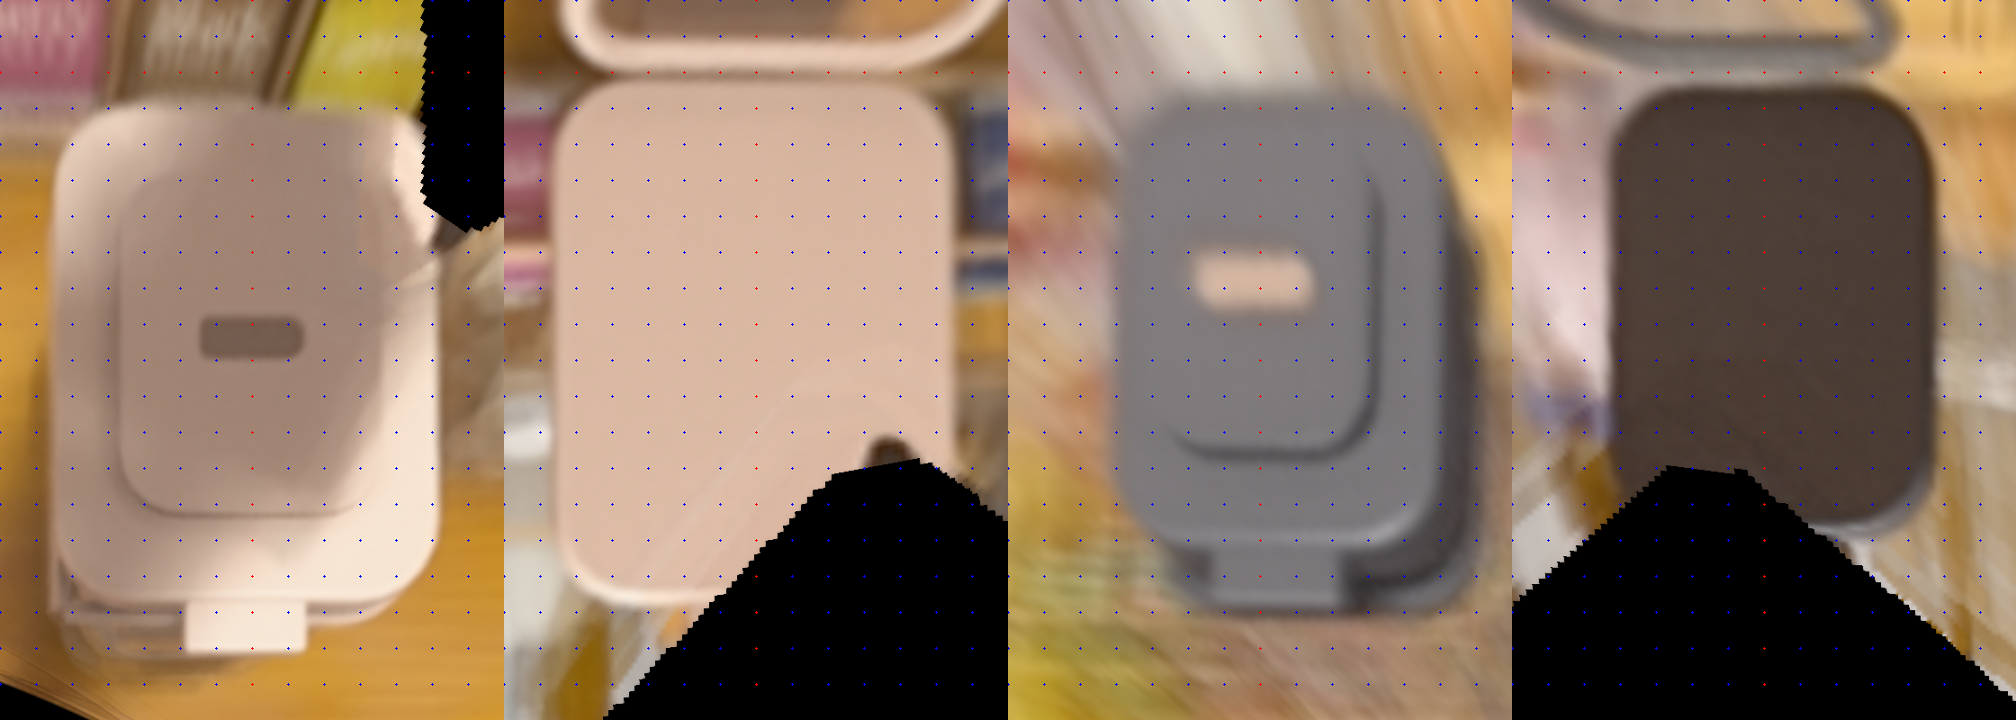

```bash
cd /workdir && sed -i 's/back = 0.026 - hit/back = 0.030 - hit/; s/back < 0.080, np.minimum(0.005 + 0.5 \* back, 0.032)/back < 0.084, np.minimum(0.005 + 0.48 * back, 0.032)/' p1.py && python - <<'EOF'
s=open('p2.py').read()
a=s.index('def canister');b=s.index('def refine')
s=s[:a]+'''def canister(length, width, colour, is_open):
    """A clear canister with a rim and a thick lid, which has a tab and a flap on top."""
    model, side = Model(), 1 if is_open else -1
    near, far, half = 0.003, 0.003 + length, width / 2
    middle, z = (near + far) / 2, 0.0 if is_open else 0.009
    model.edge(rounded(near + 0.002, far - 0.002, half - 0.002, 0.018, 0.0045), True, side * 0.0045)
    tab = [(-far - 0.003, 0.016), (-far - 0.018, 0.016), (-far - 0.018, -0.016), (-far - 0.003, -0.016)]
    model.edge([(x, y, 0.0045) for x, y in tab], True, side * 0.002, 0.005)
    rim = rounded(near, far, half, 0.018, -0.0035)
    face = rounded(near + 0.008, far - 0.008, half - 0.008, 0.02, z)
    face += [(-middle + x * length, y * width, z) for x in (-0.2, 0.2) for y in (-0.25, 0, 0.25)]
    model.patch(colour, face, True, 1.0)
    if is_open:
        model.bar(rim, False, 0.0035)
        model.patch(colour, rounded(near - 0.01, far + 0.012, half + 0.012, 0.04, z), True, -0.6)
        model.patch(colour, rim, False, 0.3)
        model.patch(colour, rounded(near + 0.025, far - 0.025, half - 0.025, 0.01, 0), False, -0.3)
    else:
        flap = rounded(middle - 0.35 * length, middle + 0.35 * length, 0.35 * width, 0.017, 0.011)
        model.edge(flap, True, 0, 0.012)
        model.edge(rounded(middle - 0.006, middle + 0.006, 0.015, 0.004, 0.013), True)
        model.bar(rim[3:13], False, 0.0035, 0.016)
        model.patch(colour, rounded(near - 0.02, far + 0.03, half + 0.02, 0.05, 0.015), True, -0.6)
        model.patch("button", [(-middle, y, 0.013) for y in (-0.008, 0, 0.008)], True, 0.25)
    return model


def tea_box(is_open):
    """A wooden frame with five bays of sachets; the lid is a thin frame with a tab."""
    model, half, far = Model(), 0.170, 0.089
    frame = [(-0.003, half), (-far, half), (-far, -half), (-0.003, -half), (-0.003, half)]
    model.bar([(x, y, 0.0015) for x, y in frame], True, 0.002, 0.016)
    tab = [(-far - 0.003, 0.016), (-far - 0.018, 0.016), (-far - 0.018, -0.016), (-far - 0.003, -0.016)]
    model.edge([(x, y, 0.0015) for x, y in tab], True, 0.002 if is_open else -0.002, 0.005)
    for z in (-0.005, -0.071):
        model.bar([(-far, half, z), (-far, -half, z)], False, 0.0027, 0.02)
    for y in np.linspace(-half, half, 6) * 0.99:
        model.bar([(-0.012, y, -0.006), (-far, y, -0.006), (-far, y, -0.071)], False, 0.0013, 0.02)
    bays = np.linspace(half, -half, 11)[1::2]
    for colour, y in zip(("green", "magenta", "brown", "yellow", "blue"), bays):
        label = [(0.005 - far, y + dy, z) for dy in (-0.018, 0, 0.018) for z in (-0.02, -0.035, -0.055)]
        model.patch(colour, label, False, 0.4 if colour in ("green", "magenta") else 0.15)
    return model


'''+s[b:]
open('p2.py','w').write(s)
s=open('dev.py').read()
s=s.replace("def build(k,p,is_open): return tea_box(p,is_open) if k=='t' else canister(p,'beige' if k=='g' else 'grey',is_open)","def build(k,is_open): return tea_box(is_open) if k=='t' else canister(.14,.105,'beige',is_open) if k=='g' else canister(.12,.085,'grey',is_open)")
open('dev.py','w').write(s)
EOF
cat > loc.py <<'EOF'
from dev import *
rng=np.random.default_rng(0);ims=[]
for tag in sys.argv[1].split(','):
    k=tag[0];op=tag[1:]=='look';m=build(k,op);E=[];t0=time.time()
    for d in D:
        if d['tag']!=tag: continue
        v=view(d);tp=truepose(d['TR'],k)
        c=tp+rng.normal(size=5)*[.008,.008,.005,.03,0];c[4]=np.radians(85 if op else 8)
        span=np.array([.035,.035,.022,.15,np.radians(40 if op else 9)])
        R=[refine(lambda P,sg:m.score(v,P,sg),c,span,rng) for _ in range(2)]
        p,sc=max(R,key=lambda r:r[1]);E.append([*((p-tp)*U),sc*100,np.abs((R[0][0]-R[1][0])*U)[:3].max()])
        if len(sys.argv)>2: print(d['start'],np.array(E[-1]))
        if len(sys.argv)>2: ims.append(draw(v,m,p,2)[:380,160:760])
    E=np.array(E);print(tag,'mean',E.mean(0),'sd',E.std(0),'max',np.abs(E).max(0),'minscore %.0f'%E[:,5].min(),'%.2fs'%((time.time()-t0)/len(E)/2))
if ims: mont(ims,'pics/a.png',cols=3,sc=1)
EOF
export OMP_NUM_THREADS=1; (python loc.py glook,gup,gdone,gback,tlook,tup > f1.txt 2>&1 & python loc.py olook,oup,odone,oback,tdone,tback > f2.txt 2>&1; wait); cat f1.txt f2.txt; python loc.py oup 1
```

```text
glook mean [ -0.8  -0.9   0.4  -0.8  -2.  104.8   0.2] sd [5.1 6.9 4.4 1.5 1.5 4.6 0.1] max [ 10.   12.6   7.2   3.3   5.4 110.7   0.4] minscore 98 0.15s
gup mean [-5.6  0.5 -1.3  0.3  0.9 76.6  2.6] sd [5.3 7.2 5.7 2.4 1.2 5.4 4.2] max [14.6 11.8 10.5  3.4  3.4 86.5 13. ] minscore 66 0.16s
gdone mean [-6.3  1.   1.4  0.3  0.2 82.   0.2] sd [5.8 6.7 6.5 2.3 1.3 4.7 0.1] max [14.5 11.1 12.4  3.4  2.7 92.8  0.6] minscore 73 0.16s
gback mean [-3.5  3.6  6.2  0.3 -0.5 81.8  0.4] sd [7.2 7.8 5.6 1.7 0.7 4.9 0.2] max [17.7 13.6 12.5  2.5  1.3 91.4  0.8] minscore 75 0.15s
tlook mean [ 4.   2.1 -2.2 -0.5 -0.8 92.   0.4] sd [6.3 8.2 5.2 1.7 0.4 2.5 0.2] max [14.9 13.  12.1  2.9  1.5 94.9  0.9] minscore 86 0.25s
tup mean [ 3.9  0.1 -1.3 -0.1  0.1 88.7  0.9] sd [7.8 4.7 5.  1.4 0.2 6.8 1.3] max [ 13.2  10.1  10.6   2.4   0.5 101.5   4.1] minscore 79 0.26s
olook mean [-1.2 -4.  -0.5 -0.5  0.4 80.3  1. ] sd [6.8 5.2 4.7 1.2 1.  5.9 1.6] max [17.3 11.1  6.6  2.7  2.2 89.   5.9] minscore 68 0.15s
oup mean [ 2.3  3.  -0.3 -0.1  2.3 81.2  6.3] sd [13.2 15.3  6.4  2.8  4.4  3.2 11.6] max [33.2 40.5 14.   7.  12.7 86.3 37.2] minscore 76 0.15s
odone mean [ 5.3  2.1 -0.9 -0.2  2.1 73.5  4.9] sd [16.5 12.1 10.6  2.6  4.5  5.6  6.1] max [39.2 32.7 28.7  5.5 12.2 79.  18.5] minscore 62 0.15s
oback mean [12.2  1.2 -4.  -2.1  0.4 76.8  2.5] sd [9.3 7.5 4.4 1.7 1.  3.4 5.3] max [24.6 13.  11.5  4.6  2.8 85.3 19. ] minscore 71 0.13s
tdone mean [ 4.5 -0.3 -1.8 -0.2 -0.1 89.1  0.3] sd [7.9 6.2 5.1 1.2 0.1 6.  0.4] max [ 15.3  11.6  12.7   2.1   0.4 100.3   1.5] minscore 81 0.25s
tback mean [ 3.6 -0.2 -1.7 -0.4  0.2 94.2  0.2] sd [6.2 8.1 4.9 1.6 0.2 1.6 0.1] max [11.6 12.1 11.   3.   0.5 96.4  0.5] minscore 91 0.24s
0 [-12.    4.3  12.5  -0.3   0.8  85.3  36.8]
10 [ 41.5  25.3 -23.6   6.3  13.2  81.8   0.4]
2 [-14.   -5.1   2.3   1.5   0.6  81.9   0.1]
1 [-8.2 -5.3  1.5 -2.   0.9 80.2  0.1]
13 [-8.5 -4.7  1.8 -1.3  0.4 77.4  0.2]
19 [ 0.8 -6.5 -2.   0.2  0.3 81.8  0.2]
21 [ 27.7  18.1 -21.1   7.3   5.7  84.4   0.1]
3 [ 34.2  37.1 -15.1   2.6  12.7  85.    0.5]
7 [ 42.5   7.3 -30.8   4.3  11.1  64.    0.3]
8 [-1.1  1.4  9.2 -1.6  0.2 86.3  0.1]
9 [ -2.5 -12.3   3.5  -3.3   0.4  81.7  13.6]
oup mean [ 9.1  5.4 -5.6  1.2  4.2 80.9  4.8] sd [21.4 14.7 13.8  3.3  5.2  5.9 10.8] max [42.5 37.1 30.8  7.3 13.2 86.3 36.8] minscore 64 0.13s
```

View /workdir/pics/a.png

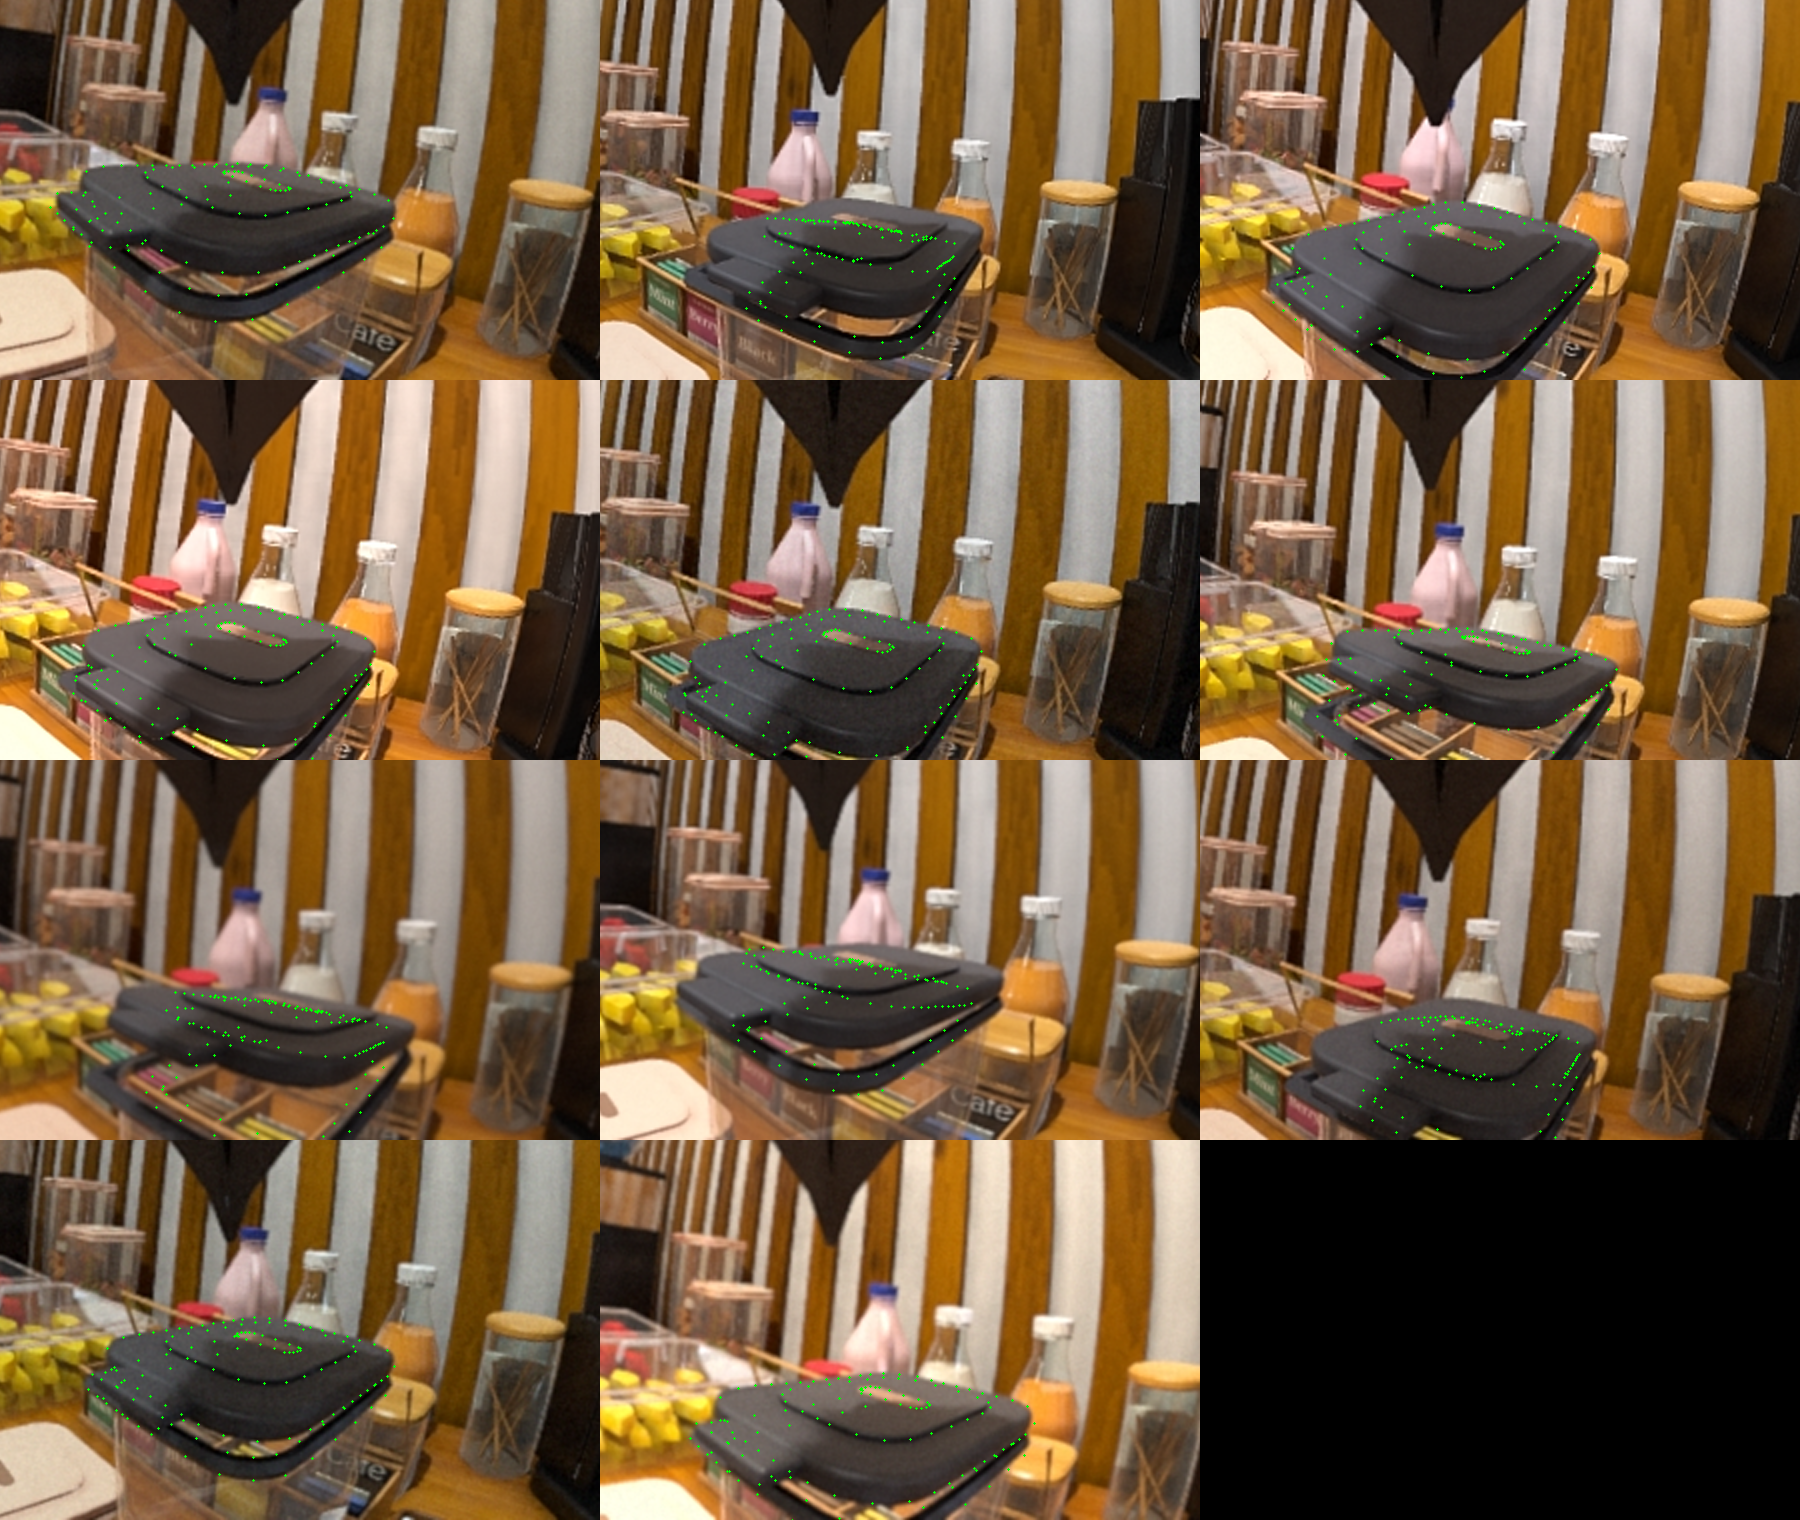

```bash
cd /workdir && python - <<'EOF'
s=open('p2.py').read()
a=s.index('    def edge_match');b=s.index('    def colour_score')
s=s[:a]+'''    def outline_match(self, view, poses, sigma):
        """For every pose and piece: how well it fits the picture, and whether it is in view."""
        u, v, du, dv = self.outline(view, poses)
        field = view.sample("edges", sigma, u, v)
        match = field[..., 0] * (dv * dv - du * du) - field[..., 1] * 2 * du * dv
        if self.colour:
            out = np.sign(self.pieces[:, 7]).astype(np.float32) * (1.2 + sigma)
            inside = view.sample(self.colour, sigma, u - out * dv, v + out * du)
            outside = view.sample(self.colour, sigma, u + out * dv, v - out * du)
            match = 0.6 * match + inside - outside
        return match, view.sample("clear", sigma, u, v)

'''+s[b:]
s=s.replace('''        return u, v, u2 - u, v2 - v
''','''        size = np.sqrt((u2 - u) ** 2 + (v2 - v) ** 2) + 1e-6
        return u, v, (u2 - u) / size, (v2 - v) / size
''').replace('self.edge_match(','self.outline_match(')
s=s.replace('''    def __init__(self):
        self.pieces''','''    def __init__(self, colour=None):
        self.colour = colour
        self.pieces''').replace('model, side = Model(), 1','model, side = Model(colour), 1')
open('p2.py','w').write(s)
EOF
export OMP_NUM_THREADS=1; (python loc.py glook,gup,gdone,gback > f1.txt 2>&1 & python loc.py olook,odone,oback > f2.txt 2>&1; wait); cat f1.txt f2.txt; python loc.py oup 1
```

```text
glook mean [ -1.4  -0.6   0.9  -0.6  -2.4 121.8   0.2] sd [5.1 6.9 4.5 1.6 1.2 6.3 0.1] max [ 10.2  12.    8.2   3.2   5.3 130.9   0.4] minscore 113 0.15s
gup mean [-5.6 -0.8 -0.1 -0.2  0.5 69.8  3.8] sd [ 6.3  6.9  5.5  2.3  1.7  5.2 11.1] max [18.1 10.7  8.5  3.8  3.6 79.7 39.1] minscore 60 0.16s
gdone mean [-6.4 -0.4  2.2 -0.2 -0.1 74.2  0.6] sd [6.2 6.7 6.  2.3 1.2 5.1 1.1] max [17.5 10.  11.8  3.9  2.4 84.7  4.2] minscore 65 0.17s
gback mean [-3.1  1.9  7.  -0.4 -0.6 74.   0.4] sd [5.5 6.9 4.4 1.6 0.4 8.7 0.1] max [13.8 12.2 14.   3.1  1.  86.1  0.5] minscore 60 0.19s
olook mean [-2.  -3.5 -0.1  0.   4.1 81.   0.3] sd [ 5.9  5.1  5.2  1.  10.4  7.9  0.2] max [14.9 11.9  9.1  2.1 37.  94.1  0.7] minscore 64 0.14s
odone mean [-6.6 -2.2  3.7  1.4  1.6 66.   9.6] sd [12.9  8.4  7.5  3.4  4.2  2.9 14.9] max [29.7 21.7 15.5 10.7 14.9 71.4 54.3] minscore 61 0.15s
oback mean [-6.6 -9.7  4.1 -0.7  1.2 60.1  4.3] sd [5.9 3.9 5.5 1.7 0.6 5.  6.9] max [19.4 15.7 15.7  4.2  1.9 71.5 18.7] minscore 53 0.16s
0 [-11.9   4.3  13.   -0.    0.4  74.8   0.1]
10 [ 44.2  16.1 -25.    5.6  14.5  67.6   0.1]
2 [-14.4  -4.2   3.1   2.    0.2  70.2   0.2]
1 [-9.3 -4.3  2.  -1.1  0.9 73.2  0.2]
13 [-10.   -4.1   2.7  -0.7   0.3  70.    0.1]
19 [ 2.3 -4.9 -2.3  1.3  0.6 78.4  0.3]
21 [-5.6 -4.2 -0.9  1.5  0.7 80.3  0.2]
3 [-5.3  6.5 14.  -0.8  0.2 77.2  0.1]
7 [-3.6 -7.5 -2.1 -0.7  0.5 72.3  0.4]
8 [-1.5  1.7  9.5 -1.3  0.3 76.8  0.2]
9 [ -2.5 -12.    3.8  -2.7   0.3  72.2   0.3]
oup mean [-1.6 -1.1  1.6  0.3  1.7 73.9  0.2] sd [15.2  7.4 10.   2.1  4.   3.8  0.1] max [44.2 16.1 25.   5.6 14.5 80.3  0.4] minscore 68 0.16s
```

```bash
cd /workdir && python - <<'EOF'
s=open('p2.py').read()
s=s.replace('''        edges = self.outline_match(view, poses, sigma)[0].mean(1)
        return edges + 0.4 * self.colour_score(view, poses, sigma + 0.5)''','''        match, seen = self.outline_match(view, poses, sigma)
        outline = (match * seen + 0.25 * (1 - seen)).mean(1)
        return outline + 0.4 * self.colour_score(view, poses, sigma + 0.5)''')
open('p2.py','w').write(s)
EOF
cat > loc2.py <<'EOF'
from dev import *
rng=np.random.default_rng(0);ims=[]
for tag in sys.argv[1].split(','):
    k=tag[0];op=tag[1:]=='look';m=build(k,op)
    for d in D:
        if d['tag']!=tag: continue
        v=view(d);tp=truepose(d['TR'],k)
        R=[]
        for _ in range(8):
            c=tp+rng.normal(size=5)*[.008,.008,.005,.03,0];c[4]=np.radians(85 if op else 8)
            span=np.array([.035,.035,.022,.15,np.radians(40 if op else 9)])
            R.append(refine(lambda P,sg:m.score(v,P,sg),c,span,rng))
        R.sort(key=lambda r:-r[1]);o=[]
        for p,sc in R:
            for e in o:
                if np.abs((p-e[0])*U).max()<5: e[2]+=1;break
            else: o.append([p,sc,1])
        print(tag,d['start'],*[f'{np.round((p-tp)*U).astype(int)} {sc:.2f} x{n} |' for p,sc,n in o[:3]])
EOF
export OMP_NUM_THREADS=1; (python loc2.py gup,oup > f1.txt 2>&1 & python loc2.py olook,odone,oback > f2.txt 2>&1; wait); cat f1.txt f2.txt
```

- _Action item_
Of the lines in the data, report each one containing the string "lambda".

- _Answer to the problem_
        R=[refine(lambda P,sg:m.score(v,P,sg),c,span,rng) for _ in range(2)]
        p,sc=max(R,key=lambda r:r[1]);E.append([*((p-tp)*U),sc*100,np.abs((R[0][0]-R[1][0])*U)[:3].max()])
            R.append(refine(lambda P,sg:m.score(v,P,sg),c,span,rng))
        R.sort(key=lambda r:-r[1]);o=[]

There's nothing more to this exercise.